3. BREACH OF THIS EMPLOYMENT AGREEMENT. If either party breaches the terms
of this Employment Agreement, including the parties' agreement to void the prior
Employment Agreement without either party owing any further duties or
obligations to the other, the prevailing party shall be entitled to recover all
reasonable attorney's fees and costs of litigation, including fees and costs on
appeal or in connection with any petition for review.
4. STOCK DIVESTITURE. As a condition of Employee's continued employment
with CART, Employee has, or will by the date of his execution of this Agreement,
divest himself of all stock options that have already vested.
5. TITLE AND DUTIES. CART shall employ Employee as its Chief Operating
Officer, reporting to the Interim CEO, or such other person as the Board of
Directors may designate. As Chief Operating Officer, Employee shall perform his
or her duties faithfully and to the best of Employee's ability, and Employee
shall devote all of his business time, energy and skill to the affairs of CART
and shall discharge his responsibilities in a manner commensurate with
Employee's position.
2
6. EMPLOYMENT AT WILL. Employee is an "at will" employee of CART, and
Employee's employment may be terminated at any time by either CART or Employee
for any reason or no reason, by the giving of written notice to the other party,
subject to the terms and conditions of this Employment Agreement.

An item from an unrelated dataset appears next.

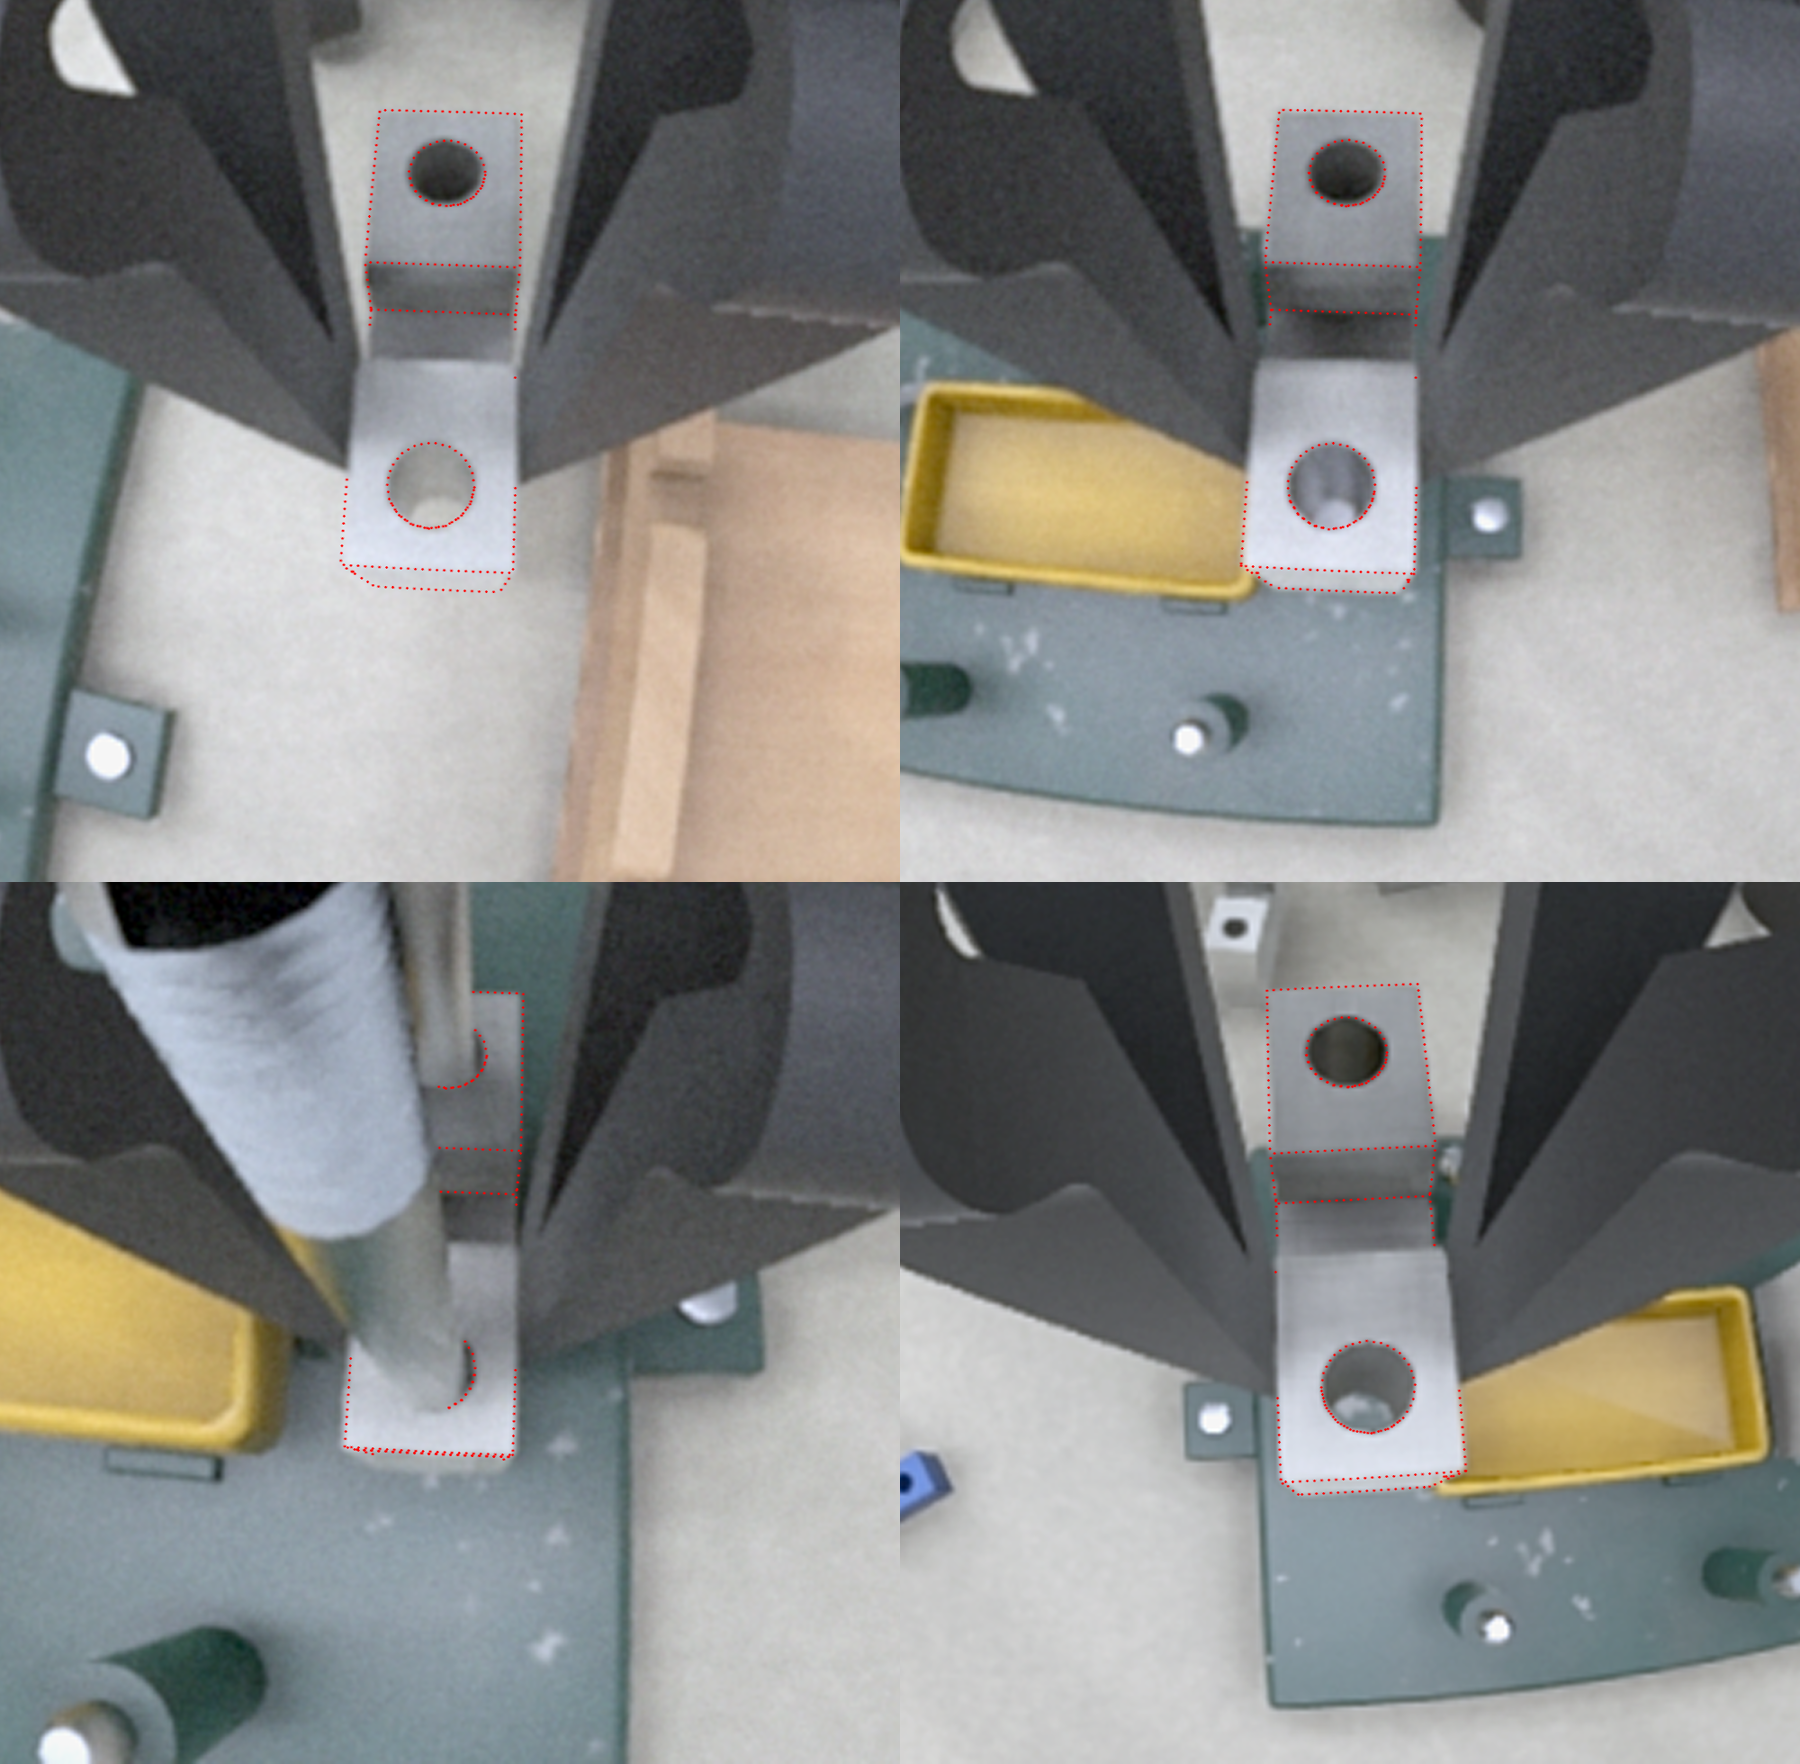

7. COMPENSATION. Until the Effective Time of the Merger between CART and
OWRS, Employee shall continue to receive his current base salary. Upon the
Effective Time of the Merger, the following shall become effective:
(a) BASE SALARY. For services rendered by Employee pursuant to this
Agreement, Employee shall receive a salary of $210,000, payable in
accordance with CART's normal payroll practices.
(b) BONUS. Employee is not guaranteed any bonus. However, to the extent
a management bonus plan or management incentive plan is developed
following the merger, Employee shall participate in any such plan(s)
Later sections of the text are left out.